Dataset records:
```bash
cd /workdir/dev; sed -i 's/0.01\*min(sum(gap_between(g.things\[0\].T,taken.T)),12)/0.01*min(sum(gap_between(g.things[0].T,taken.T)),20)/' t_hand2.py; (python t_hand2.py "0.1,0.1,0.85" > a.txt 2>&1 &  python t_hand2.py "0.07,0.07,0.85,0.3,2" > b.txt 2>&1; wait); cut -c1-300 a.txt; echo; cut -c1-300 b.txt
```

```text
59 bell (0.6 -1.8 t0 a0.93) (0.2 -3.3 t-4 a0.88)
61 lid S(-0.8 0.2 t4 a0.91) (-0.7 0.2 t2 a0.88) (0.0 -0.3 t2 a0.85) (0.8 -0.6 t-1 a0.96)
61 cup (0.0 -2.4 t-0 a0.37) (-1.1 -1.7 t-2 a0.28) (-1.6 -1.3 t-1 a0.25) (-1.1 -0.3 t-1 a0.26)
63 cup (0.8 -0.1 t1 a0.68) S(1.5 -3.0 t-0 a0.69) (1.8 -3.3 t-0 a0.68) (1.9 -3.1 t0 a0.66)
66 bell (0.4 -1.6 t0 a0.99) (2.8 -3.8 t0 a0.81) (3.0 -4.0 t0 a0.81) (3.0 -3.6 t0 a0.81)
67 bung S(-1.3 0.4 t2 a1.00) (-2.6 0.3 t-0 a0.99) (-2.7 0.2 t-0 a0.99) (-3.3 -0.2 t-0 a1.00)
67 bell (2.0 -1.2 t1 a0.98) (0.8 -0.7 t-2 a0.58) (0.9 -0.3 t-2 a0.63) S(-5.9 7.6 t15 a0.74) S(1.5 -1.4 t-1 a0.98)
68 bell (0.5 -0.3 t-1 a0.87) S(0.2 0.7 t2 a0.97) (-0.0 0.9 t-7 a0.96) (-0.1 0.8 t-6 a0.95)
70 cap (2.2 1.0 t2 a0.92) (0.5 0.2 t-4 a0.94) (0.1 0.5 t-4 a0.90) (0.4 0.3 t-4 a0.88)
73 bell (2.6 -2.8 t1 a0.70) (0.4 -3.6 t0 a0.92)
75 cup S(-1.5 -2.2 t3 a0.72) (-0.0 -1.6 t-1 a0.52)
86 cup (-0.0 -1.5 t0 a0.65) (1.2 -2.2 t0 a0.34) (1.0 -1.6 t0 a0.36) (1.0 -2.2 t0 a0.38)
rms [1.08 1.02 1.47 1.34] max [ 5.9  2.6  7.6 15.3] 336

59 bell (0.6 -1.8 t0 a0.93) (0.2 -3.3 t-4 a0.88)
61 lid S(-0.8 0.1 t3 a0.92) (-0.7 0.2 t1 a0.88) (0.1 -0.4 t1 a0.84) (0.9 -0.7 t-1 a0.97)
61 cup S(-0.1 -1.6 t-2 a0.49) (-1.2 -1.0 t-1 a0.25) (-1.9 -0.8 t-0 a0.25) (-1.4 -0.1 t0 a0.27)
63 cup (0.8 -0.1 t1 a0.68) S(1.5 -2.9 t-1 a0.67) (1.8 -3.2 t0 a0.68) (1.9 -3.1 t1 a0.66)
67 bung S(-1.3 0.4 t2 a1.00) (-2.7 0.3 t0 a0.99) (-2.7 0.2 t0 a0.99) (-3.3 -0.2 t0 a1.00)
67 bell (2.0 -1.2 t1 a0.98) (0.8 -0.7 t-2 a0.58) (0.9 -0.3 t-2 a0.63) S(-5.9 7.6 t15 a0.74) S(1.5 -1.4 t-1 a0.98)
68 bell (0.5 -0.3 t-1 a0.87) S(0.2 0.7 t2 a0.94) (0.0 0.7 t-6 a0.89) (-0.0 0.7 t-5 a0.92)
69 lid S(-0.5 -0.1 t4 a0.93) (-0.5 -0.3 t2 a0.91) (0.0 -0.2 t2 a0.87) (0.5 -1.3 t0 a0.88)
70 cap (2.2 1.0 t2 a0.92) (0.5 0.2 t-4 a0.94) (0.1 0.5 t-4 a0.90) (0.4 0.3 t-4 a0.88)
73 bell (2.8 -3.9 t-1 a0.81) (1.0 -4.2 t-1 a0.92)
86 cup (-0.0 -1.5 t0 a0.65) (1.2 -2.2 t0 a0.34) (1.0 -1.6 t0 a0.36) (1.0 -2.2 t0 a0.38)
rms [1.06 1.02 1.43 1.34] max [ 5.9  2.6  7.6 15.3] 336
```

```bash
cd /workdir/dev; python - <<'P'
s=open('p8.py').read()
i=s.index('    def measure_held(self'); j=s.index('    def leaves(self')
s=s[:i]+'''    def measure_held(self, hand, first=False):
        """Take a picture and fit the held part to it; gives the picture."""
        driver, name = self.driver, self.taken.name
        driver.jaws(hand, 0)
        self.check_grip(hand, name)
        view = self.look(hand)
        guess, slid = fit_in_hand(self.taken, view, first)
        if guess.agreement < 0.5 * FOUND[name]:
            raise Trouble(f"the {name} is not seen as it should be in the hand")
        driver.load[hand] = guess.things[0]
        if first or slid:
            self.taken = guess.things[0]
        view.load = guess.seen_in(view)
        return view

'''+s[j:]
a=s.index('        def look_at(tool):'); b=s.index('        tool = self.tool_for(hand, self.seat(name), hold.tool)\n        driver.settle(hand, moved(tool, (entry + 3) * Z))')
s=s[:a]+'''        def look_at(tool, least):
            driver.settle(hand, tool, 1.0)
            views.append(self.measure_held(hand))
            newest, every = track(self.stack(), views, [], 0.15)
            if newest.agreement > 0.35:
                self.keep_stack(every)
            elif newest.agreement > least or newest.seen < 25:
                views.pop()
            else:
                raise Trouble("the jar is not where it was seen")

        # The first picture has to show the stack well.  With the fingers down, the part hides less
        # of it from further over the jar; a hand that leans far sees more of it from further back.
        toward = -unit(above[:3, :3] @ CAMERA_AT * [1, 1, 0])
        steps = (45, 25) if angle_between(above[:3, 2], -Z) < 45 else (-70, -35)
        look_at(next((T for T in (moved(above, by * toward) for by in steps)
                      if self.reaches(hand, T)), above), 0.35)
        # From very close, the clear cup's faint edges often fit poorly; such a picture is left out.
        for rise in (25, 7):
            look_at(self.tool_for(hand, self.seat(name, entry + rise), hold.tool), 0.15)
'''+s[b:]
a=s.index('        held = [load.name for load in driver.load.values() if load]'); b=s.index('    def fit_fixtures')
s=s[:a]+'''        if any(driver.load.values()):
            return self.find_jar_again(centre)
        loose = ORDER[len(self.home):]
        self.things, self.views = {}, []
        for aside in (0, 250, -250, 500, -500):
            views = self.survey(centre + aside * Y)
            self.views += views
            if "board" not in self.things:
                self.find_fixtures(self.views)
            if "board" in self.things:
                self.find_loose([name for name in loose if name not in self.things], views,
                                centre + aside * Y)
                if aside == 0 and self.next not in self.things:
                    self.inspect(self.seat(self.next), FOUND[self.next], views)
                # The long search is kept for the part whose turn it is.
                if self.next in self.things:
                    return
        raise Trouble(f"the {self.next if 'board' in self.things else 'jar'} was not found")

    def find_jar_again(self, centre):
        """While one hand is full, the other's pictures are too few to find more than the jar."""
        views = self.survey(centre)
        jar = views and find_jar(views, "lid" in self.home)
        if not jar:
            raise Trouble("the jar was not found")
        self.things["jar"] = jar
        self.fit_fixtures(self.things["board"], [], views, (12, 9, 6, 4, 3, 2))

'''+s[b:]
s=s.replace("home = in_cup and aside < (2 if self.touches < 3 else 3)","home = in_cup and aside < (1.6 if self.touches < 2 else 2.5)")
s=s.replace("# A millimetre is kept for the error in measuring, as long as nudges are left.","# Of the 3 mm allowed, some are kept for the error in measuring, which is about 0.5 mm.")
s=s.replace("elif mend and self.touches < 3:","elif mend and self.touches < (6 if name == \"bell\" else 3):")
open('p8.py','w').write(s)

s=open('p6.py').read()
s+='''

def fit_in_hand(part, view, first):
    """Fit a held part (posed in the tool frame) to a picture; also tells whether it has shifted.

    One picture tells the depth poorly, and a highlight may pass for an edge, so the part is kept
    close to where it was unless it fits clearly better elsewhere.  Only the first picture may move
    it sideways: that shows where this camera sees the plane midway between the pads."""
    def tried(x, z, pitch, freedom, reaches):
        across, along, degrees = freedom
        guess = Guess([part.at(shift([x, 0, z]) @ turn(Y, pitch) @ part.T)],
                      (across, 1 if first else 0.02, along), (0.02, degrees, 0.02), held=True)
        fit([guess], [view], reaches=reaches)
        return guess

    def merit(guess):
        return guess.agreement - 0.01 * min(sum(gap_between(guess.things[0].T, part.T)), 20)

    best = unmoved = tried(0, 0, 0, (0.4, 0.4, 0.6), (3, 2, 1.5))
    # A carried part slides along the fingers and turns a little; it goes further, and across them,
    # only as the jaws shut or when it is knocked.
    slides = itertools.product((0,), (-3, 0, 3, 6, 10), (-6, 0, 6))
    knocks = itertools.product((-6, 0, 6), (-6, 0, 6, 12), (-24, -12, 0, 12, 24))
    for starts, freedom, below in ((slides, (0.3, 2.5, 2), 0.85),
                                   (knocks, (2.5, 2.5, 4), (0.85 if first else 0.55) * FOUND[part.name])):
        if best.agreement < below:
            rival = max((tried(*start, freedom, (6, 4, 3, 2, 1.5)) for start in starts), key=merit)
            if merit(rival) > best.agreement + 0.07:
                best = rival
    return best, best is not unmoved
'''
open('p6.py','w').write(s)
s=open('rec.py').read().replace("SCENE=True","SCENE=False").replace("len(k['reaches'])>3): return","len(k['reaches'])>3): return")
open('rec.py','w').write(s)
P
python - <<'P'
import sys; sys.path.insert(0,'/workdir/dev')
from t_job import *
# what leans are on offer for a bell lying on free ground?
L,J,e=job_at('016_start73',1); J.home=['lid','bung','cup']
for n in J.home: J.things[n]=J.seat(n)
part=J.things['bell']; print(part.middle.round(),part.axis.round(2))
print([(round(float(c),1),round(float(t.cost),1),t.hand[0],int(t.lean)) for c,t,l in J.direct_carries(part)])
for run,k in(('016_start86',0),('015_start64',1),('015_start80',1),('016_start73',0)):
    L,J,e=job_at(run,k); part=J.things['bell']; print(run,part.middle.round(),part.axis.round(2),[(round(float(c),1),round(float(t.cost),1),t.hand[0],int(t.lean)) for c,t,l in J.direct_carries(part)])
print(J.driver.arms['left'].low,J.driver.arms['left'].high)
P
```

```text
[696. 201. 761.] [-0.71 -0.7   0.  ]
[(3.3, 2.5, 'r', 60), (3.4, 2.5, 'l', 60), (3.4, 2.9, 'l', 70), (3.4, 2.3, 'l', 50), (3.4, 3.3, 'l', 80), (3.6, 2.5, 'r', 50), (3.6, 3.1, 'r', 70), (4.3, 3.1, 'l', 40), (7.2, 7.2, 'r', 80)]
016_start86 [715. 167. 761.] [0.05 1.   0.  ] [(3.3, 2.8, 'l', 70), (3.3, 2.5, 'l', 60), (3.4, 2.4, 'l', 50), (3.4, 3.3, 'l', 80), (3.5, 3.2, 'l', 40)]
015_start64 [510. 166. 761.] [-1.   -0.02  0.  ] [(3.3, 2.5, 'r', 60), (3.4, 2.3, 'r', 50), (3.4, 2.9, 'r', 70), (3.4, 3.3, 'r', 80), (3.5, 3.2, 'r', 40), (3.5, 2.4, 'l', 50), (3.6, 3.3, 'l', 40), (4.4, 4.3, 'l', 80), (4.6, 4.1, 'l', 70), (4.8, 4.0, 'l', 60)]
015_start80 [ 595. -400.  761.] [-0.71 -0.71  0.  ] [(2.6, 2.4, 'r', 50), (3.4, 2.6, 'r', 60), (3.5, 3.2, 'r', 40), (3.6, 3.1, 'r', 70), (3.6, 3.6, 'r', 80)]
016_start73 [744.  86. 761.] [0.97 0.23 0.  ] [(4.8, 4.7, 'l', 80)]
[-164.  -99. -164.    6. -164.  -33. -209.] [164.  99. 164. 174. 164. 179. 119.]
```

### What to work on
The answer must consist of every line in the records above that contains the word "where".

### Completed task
                raise Trouble("the jar is not where it was seen")
    close to where it was unless it fits clearly better elsewhere.  Only the first picture may move
    it sideways: that shows where this camera sees the plane midway between the pads."""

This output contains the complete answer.